George Neuner said:
Now this is getting ridiculous.
It's not at all ridiculous. The fact that it seems ridiculous is a good
reason to educate people about what static typing does (and doesn't)
mean, and specifically that it doesn't imply any constraints on the kind
of behavioral property that's being checked; but only on the way that
the check occurs.
(As a subtle point here, we're assuming that this really is an error;
i.e., it shouldn't happen in a correct program. If this is validation
against a user mistake, then that's a different matter; obviously, that
would typically be done with a conditional statement like if, and
wouldn't count as a type error in any context.)
Regardless of implementation
language, Pascal's example is of a data dependent, runtime constraint.

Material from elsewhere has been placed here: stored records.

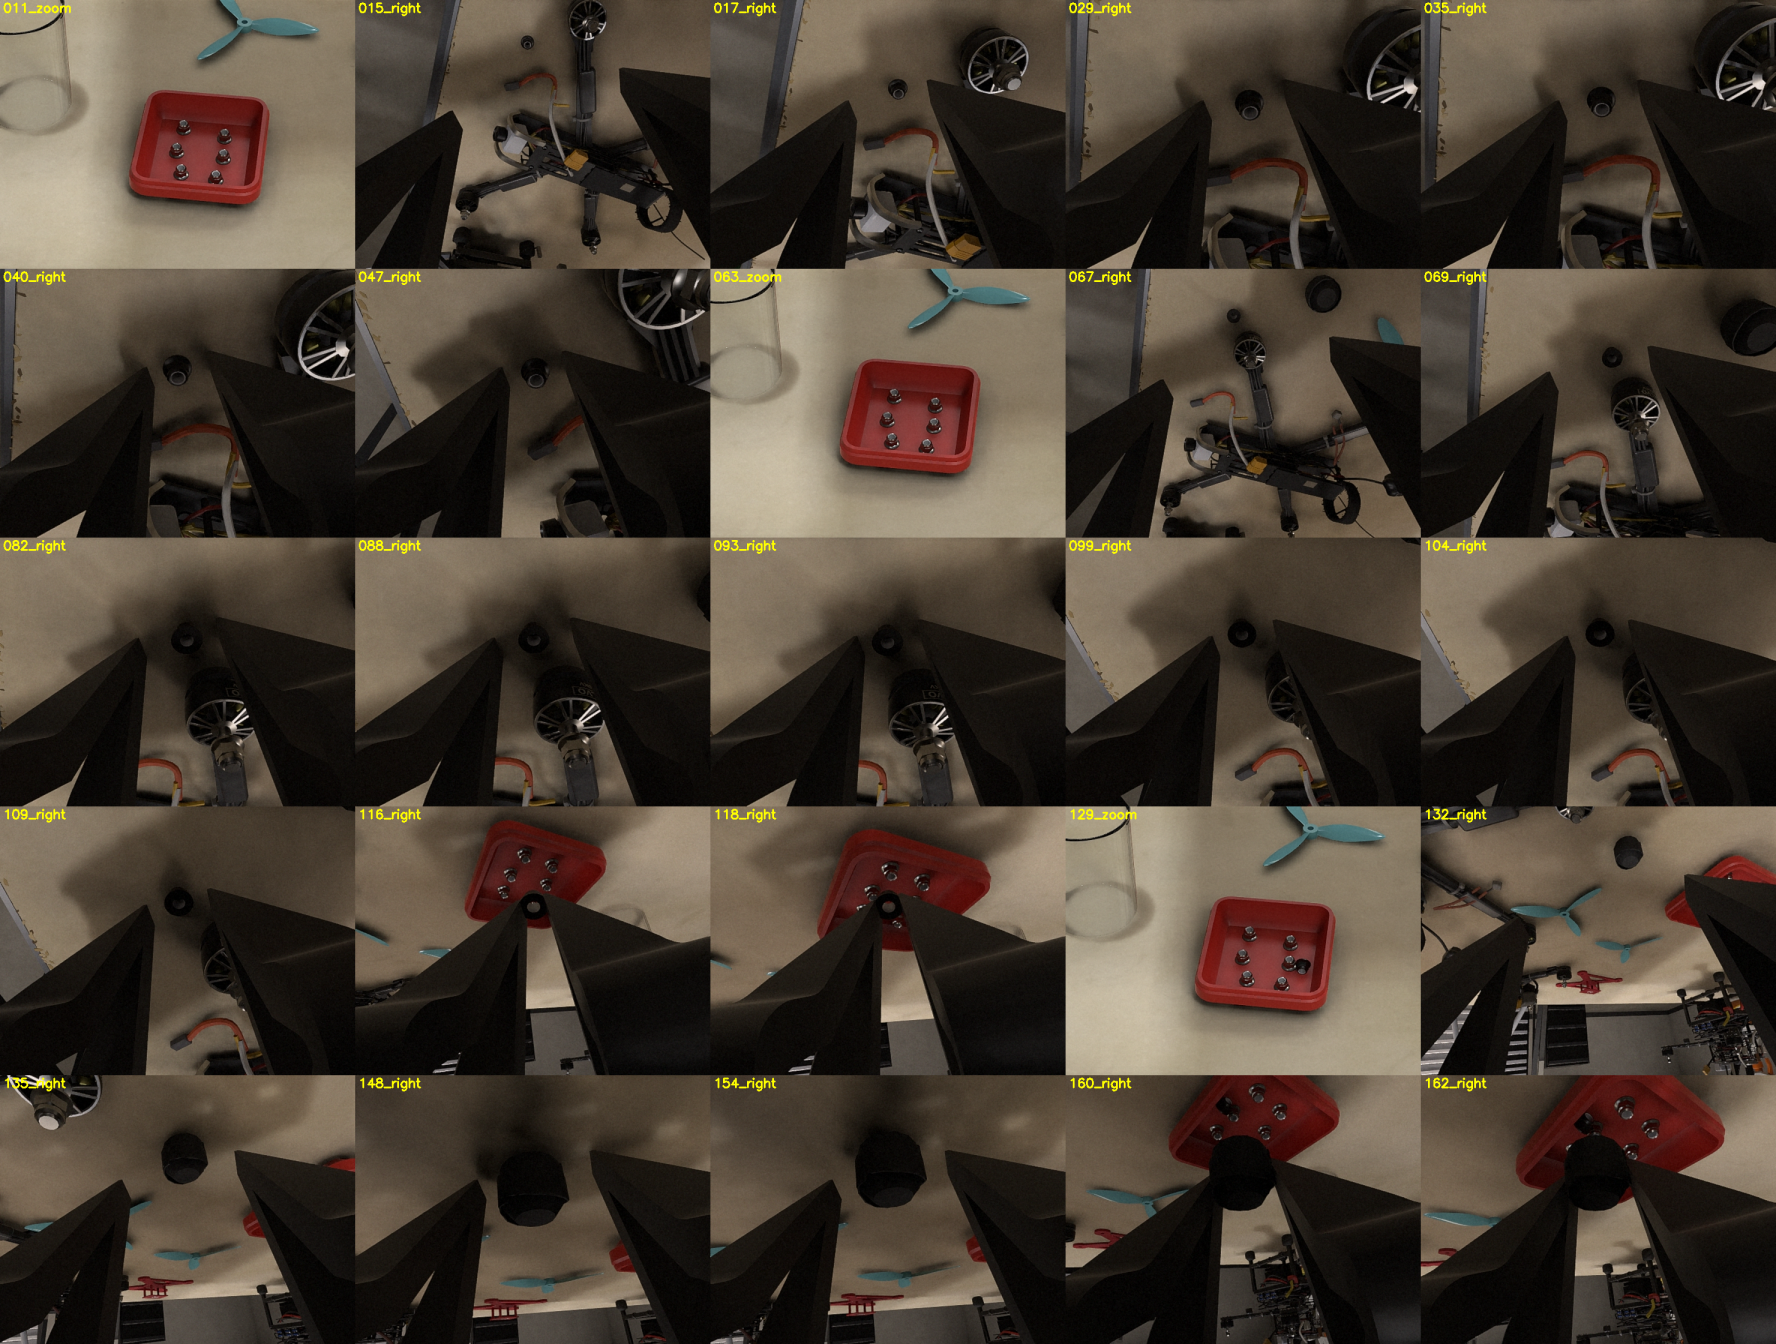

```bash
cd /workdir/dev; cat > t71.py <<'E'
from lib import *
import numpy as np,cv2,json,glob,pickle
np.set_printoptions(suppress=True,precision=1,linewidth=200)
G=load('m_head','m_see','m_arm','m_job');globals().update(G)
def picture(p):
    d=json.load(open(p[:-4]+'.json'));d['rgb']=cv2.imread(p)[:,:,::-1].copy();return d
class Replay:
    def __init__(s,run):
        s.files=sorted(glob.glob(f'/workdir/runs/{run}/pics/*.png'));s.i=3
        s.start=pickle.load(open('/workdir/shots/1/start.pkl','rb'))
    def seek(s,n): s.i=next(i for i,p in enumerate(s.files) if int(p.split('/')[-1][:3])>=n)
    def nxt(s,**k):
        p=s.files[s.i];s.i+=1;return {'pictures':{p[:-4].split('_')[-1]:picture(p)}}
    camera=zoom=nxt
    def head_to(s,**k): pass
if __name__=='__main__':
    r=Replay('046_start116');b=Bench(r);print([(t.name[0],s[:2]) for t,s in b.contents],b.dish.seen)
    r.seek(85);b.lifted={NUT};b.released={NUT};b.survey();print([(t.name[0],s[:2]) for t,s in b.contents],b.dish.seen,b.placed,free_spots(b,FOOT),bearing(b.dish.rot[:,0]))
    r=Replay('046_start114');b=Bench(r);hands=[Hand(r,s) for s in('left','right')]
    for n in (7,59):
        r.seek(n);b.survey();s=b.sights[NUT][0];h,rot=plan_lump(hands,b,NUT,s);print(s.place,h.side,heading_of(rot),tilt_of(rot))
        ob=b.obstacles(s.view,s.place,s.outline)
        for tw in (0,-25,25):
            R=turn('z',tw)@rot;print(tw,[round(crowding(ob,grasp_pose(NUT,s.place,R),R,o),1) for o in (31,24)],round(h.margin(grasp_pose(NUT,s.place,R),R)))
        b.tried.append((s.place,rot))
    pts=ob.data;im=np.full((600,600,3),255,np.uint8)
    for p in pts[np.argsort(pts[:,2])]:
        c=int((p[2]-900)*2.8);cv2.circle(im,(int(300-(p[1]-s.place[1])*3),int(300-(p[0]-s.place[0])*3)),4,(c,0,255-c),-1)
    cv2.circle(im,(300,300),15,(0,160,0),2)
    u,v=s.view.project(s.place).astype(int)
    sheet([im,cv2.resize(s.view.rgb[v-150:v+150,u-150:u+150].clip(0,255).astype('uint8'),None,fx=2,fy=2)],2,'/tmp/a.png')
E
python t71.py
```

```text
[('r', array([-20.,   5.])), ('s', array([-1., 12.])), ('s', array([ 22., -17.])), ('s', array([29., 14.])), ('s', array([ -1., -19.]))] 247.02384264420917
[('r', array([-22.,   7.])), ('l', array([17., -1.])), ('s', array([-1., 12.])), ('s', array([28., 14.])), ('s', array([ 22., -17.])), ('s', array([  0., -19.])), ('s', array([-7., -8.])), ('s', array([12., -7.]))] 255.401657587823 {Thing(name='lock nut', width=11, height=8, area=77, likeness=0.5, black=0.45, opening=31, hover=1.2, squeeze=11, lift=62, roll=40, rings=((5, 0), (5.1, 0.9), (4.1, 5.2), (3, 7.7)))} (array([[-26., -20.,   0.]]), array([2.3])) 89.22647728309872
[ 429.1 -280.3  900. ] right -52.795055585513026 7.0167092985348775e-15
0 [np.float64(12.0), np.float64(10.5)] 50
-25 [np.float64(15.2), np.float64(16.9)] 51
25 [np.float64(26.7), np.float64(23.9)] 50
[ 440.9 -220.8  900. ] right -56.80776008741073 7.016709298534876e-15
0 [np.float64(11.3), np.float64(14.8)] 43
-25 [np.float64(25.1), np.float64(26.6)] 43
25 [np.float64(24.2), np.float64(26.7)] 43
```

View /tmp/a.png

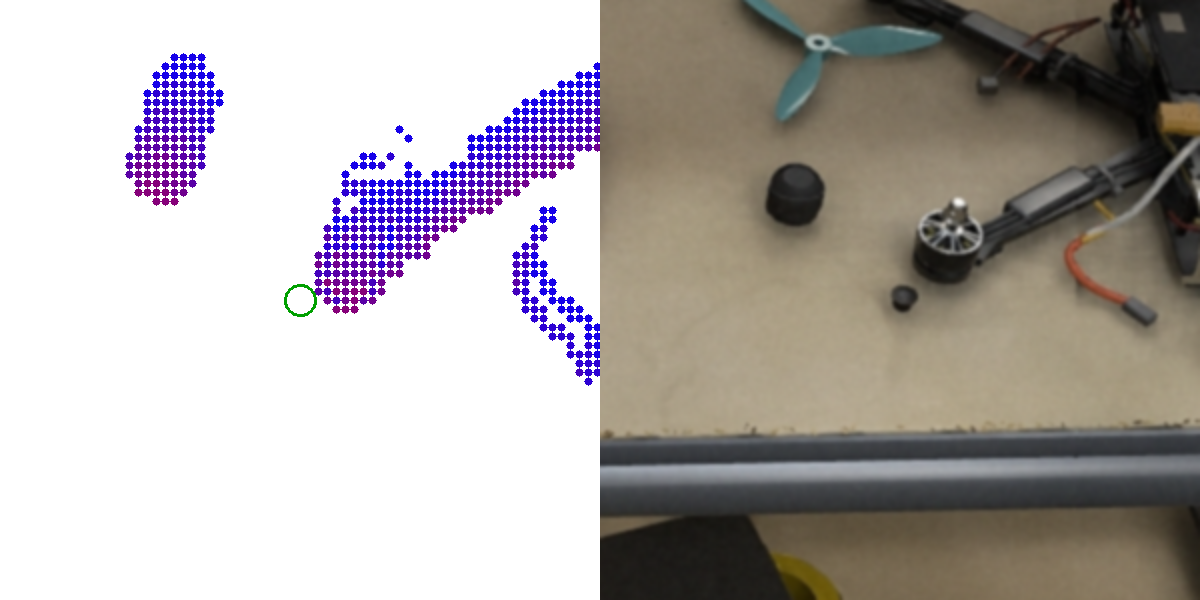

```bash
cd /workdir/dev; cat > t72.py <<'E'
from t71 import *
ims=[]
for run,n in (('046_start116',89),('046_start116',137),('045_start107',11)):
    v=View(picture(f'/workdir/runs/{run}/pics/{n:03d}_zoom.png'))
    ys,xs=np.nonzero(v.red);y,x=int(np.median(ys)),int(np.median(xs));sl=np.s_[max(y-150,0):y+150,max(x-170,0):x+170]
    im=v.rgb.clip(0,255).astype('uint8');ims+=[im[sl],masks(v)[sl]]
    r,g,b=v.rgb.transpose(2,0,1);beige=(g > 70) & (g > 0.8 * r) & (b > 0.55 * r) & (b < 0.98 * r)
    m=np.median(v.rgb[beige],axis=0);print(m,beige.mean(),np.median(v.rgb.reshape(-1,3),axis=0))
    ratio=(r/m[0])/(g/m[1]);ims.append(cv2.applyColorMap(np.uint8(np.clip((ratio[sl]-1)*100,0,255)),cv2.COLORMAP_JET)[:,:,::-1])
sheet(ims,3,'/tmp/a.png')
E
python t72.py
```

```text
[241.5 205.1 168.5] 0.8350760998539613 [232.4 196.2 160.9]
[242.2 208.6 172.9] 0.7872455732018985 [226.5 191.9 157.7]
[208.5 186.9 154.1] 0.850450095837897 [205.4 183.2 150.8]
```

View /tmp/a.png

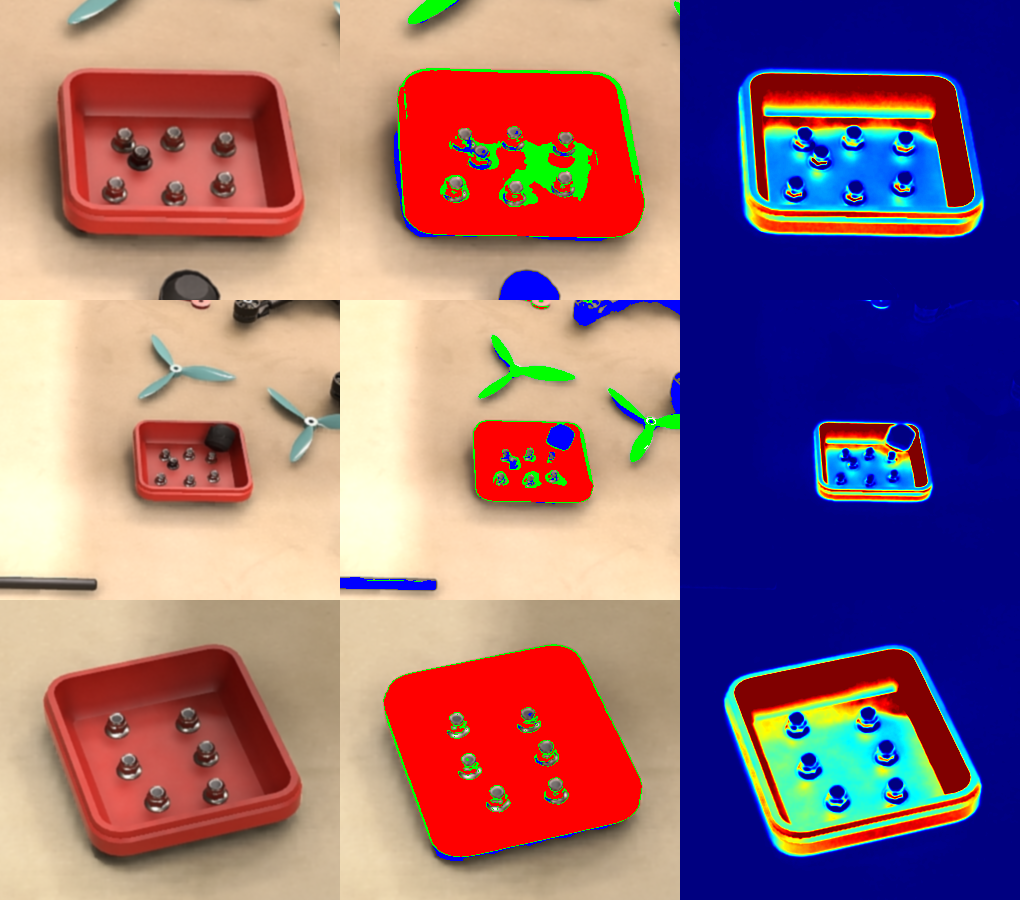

99% of program errors (excluding only syntax errors and the like) are
data-dependent runtime errors. Types are a way of classifying that data
until such errors become obvious at compile time.
Is the compiler to forbid a person object from aging? If not, then
how does this person object suddenly become a different type when it
becomes 18? Is this conversion to be automatic or manual?
The object doesn't have a type (this is static typing, remember?), but
expressions do. The expressions have types, and those types are
probably inferred in such a circumstance (at least, this one would even
more of a pain without type inference).
If your marvelous static type
checker does the conversion automatically, then obviously types are
not static and can be changed at runtime.
There really is no conversion, but it does infer the correct types
automatically. It does so by having more complex rules regarding how to
determine the type of an expression. Java's current type system, of
course, is considerably less powerful. In particular, Java mostly
assures that a variable name has a certain type when used as an
expression, regardless of the context of that expression. Only with
some of the Java 5 features (capture conversion, generic method type
inference, etc) did this cease to be the case. It would be necessary to
drop this entirely to make the feature above work. For example,
consider the following in a hypothetical Java language augmented with
integer type ranges:
int{17..26} a;
int{14..22} b;
...
if (a < b)
{
// Inside this block, a has type int{17..21} and b has type
// int{18..22}
signContract(a); // error, because a might be 17
signContract(b); // no error, because even though the declared
// type of b is int{14..22}, it has a local
// type of int{18..22}.
}
(By the way, I hate this example... hence I've changed buyPorn to
signContract, which at least in the U.S. also requires a minimum age of
18. Hopefully, you'll agree this doesn't change the sunstantive
content.
Note that when a programmer is validating input from a user, they will
probably write precisely the kind of conditional expression that allows
the compiler to deduce a sufficiently restrictive type and thus allows
the type checker to succeed. Or if they don't do so -- say, for
example, the programmer produces a fencepost error by accidentally
entering "if (age >= 17)" instead of "if (age > 17)" -- then the
compiler will produce a type error as a result. If the programmer
stores the value into a variable of general type int (assuming such a
thing still exists in our augmented Java-esque language), then the
additional type information is forgotten, just like type information is
forgotten when a reference of type String is assigned to a reference of
type Object. In both cases, a runtime-checked cast will be required to
restore the lost type information.
Incidentally, I'm not saying that such a feature would be a good idea.
It generally isn't provided in languages specifically because it gets to
be a big pain to maintain all of the type specifications for this kind
of stuff. However, it is possible, and it is a static type system,
because expressions are assigned typed syntactically, rather than values
being checked for correctness at runtime.